In the course of hearing, the DR raised the plea that the nature of transaction should be judged from the parameters of section 68 as well. Though, the counsel of the assessee raised a strong objection to such a plea, the Tribunal in the interest of justice and fair play, drawing support from the decision of SC in Kapurchand Shrimal vs. CIT (131 ITR 451) allowed the DR to raise this issue.
Considering the arguments of the DR, the Tribunal held that the identity of the subscribers has been established beyond all reasonable doubts nor have the revenue authorities questioned the identity of the shareholders. On facts, it held that the capacity of the shareholders cannot be doubted. To counter the argument of the Revenue that charging of premium of Rs. 490 per share is beyond any logical sense and that the transaction is a sham transaction, the Tribunal looked at the application of the funds so raised. It held that the ultimate beneficiaries of the share premium may clear the clouds over the transaction being alleged to be a sham.

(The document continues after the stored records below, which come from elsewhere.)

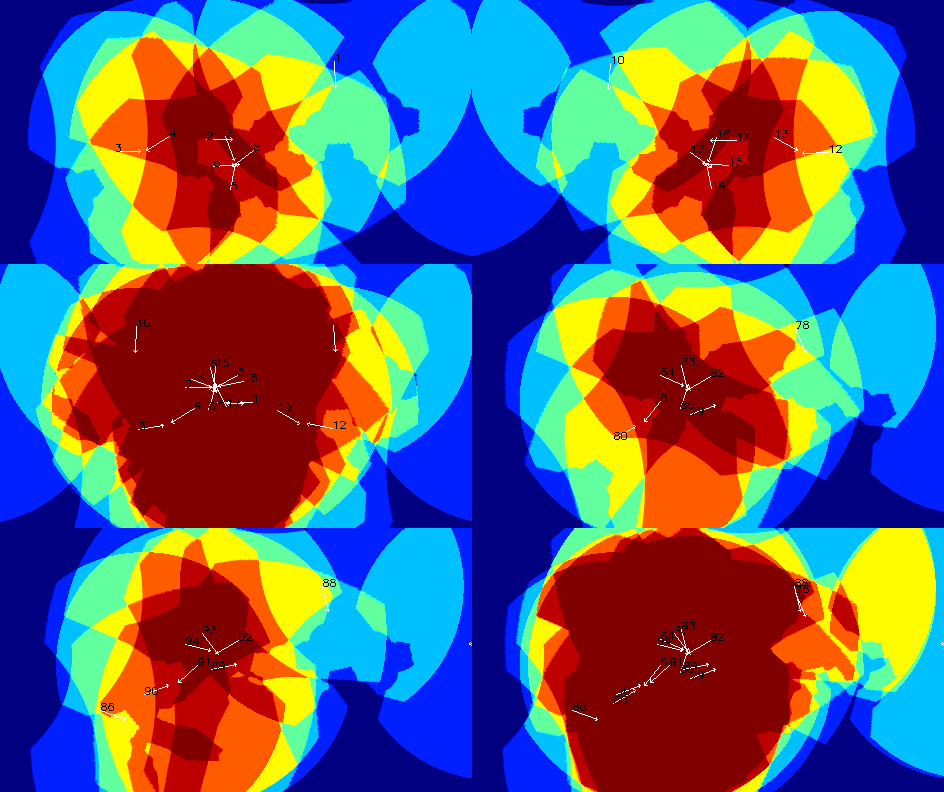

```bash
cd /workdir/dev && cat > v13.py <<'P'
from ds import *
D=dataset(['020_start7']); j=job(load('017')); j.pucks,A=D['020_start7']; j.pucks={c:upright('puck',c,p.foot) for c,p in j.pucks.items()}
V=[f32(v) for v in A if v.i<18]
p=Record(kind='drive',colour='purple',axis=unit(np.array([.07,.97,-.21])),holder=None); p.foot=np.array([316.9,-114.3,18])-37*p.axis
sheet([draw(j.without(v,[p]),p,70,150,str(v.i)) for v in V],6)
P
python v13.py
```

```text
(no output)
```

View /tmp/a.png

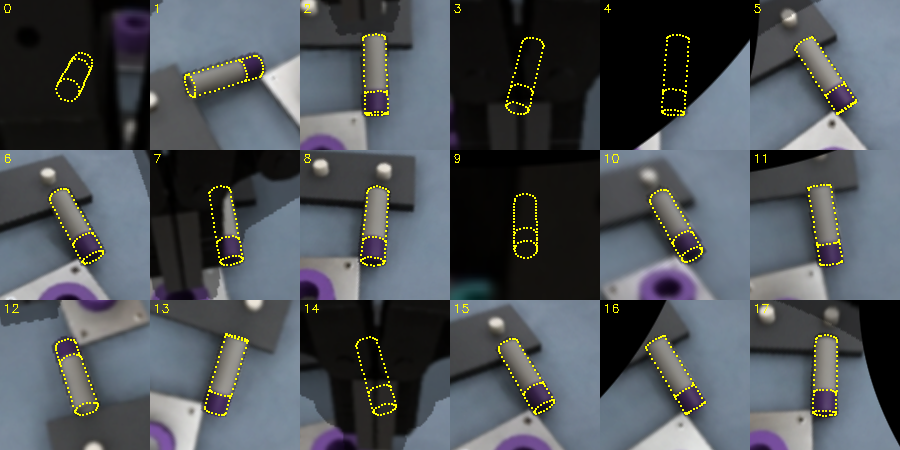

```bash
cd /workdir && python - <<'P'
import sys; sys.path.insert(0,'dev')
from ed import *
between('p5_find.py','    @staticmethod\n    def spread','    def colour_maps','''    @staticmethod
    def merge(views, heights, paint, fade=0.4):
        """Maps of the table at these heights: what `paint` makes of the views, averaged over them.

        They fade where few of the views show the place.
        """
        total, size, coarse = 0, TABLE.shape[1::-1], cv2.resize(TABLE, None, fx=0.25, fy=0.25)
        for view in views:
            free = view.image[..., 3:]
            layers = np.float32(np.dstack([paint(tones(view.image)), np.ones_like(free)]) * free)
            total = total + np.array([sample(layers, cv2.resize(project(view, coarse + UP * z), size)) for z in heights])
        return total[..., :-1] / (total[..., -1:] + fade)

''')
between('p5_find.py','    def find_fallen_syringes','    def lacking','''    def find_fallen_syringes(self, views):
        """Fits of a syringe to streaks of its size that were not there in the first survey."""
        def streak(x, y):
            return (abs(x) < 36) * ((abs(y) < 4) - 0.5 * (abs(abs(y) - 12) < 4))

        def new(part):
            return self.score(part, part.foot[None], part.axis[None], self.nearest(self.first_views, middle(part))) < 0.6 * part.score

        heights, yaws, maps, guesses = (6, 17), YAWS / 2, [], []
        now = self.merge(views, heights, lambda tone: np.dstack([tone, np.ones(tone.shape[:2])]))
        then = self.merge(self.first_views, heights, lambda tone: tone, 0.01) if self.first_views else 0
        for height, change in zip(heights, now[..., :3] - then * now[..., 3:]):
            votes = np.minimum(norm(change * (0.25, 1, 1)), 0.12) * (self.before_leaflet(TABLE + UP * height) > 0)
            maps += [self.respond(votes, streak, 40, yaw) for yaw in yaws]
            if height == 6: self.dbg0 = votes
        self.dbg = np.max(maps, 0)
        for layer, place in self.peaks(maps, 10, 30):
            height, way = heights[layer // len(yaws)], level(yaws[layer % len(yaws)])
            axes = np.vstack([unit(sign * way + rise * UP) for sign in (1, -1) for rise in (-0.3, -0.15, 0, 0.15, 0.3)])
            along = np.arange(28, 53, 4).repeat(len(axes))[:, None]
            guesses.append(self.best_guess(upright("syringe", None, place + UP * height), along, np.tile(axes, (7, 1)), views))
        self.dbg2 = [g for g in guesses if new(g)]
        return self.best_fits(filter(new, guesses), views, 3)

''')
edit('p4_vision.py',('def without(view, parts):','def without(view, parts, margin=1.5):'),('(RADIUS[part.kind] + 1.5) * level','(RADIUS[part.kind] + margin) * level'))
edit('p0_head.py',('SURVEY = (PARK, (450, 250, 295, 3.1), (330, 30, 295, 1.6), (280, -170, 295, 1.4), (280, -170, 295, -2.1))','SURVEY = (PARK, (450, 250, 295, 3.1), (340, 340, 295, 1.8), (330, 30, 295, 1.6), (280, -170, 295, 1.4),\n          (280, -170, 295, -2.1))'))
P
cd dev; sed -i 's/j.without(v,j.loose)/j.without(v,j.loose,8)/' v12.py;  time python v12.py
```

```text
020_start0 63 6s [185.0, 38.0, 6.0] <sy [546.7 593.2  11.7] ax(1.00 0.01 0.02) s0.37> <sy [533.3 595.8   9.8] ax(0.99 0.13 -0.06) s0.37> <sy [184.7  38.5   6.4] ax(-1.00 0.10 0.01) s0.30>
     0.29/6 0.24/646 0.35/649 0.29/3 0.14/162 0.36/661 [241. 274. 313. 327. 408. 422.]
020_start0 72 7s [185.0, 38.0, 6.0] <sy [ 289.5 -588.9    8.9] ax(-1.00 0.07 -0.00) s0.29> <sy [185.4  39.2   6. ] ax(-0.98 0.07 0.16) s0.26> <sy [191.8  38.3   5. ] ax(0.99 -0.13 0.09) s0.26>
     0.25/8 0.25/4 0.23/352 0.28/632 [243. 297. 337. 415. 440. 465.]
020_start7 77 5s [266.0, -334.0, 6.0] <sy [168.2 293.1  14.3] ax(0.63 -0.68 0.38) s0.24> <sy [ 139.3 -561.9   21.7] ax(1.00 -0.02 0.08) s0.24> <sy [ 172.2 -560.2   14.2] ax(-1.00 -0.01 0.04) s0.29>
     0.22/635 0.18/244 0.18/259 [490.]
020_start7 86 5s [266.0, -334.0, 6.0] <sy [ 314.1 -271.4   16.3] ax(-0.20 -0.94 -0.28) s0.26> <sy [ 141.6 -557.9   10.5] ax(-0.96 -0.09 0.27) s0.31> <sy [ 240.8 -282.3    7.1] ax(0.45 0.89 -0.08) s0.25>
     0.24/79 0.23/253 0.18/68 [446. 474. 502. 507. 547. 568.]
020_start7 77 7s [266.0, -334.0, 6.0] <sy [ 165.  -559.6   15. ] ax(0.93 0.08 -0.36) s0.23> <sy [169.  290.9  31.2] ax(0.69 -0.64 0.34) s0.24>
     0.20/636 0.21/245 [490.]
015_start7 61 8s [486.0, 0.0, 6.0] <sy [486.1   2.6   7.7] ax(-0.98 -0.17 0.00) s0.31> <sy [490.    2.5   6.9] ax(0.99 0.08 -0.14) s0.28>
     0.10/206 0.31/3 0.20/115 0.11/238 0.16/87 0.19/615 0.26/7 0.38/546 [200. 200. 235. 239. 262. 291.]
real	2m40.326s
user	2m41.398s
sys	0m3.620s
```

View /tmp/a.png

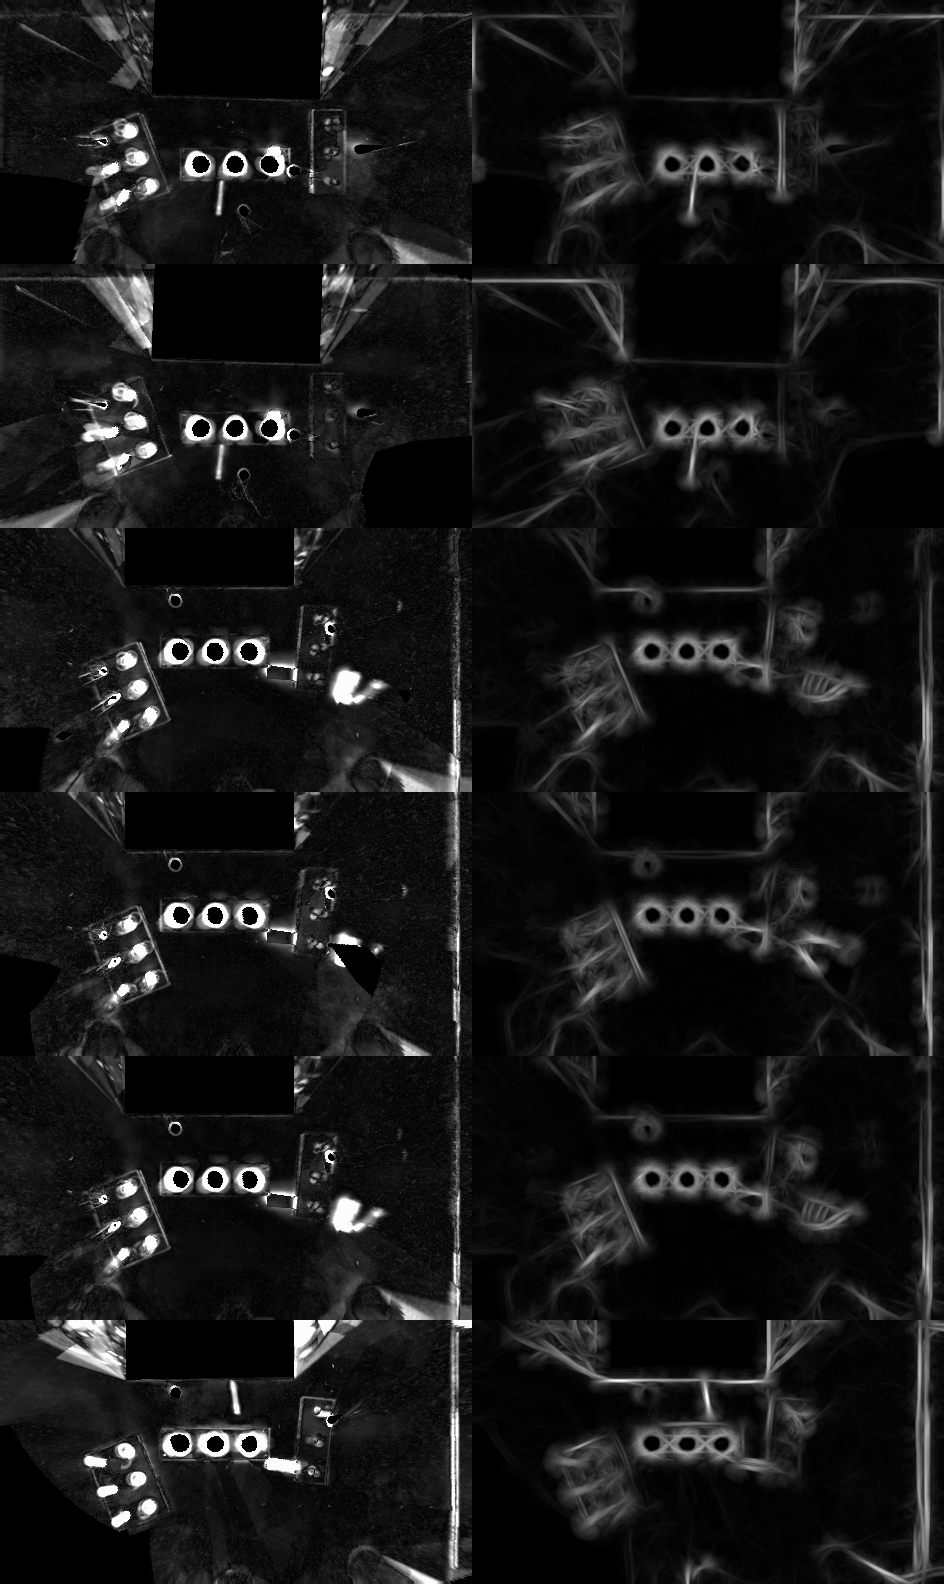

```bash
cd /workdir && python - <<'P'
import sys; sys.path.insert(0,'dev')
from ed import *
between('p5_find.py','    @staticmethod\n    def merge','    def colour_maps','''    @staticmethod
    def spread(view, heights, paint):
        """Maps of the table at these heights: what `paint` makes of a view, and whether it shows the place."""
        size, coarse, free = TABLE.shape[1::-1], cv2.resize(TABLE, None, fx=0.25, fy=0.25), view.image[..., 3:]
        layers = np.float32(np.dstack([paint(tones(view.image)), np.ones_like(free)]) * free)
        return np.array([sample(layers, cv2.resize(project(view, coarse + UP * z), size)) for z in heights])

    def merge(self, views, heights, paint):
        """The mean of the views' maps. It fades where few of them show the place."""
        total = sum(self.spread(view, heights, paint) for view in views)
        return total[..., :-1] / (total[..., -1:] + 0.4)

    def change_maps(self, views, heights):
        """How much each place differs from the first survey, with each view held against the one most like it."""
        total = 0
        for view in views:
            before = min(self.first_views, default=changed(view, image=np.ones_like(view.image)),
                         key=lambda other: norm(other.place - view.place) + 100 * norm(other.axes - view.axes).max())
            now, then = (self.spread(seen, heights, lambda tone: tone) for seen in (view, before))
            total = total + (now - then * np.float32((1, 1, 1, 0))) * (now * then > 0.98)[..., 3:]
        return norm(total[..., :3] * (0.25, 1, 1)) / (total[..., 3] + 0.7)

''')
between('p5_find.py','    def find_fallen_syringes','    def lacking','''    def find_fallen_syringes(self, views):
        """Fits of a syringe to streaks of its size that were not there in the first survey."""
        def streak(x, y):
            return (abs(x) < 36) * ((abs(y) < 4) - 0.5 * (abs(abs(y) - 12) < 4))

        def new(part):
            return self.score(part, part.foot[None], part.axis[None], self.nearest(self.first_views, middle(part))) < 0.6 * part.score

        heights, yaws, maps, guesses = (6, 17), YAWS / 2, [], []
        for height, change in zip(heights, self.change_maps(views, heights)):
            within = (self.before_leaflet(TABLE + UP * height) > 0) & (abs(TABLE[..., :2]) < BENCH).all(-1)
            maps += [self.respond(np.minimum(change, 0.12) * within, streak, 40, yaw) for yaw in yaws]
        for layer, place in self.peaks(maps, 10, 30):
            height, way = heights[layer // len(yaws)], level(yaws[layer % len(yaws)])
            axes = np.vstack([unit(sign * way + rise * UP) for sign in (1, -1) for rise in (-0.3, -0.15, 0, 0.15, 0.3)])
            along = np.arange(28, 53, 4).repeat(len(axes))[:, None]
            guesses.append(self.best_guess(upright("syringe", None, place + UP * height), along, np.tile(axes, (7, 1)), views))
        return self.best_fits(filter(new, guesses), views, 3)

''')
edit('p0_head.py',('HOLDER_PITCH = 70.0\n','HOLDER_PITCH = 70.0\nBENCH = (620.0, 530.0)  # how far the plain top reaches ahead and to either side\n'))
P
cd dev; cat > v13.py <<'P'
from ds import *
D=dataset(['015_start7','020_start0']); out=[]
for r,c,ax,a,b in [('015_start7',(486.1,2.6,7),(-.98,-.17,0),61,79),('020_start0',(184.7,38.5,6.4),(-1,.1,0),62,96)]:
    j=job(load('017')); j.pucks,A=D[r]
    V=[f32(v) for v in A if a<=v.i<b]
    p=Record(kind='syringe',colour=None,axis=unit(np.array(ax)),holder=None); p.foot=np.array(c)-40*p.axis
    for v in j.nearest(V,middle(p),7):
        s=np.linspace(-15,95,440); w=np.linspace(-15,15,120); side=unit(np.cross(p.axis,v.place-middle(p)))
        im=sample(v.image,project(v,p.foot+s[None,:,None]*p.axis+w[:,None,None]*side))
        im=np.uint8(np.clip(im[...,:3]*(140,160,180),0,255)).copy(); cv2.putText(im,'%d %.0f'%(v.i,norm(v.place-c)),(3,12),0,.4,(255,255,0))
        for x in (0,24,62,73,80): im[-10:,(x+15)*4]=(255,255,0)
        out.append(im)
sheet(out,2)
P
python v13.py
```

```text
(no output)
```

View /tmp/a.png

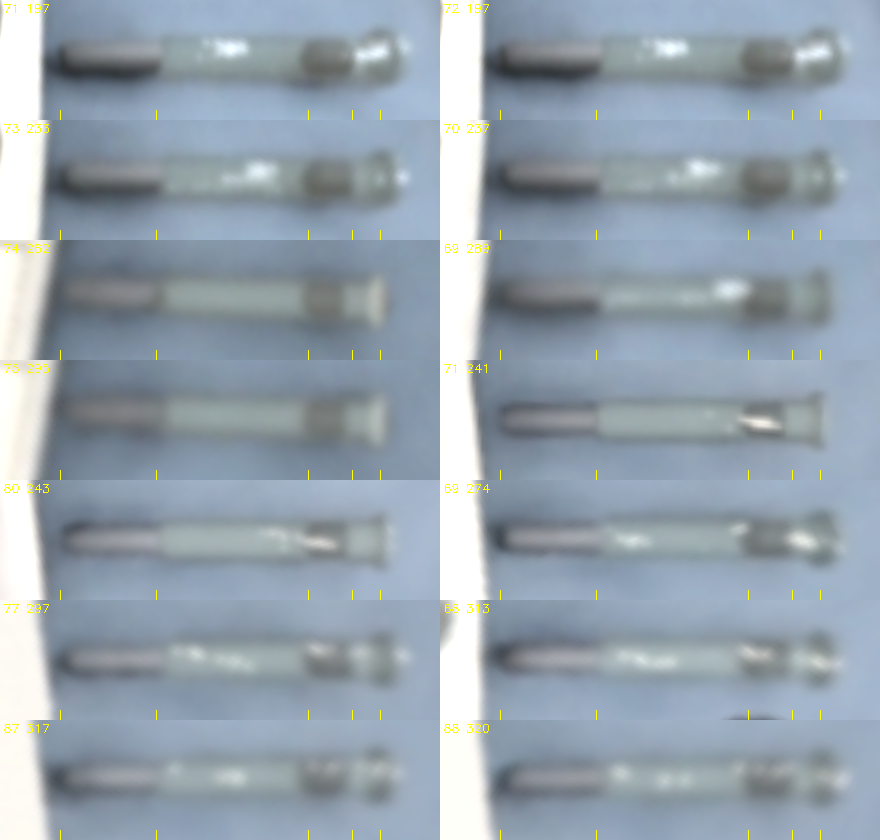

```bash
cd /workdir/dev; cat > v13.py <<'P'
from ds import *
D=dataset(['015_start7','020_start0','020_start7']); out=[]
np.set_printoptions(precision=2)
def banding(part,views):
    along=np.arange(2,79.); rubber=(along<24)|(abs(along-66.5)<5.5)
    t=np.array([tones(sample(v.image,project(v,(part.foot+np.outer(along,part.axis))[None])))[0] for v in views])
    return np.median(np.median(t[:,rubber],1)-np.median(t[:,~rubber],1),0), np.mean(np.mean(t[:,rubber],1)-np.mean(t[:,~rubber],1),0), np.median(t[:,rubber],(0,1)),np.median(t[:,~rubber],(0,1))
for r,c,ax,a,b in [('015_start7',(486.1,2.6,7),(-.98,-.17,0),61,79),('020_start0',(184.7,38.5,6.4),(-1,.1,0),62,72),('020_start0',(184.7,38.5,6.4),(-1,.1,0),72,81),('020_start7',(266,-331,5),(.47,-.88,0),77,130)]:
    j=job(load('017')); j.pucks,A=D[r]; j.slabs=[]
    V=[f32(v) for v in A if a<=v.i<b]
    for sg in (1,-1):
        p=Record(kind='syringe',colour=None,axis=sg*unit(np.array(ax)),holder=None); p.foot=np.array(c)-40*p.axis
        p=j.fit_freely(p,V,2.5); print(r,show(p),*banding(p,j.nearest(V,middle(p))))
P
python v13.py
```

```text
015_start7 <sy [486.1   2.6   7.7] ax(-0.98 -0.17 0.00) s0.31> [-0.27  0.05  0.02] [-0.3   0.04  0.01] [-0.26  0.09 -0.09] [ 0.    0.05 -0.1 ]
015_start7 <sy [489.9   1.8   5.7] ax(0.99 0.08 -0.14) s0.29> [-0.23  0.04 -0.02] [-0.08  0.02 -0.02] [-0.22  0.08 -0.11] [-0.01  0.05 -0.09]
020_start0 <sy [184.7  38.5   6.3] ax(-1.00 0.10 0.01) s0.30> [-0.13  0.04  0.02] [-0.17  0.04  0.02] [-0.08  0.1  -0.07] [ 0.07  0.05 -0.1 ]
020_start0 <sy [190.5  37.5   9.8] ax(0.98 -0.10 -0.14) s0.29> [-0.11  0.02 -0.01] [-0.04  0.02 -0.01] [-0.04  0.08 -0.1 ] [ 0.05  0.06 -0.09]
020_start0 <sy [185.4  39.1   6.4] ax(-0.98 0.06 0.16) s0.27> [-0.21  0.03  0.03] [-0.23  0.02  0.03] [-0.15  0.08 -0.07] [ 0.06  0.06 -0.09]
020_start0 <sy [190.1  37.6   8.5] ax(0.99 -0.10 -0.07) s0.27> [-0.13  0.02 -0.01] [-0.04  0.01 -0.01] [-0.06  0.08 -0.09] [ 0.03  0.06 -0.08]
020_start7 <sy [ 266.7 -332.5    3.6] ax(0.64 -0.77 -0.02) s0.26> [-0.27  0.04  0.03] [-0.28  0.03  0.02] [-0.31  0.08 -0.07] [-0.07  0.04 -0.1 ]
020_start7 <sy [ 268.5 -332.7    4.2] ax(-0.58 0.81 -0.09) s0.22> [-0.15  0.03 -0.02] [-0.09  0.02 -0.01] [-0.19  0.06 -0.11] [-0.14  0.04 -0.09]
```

The Tribunal fund that the assessee company invested funds in its three subsidiary companies wherein the assessee is holding 99.88% of share capital which meant that the funds were not diverted to an outsider. This, according to the Tribunal, cleared the doubt about the application of funds and the credibility of the company in whom the funds were invested.
The Tribunal held that it could not find a single evidence which could lead to the entire transaction to be a sham. It held that the revenue authorities erred in treating the share premium as income of the assessee u/s. 56(1) of the Act. The Tribunal directed the AO to delete the addition of Rs. 47,91,00,000.
This ground of appeal filed by the assessee was allowed.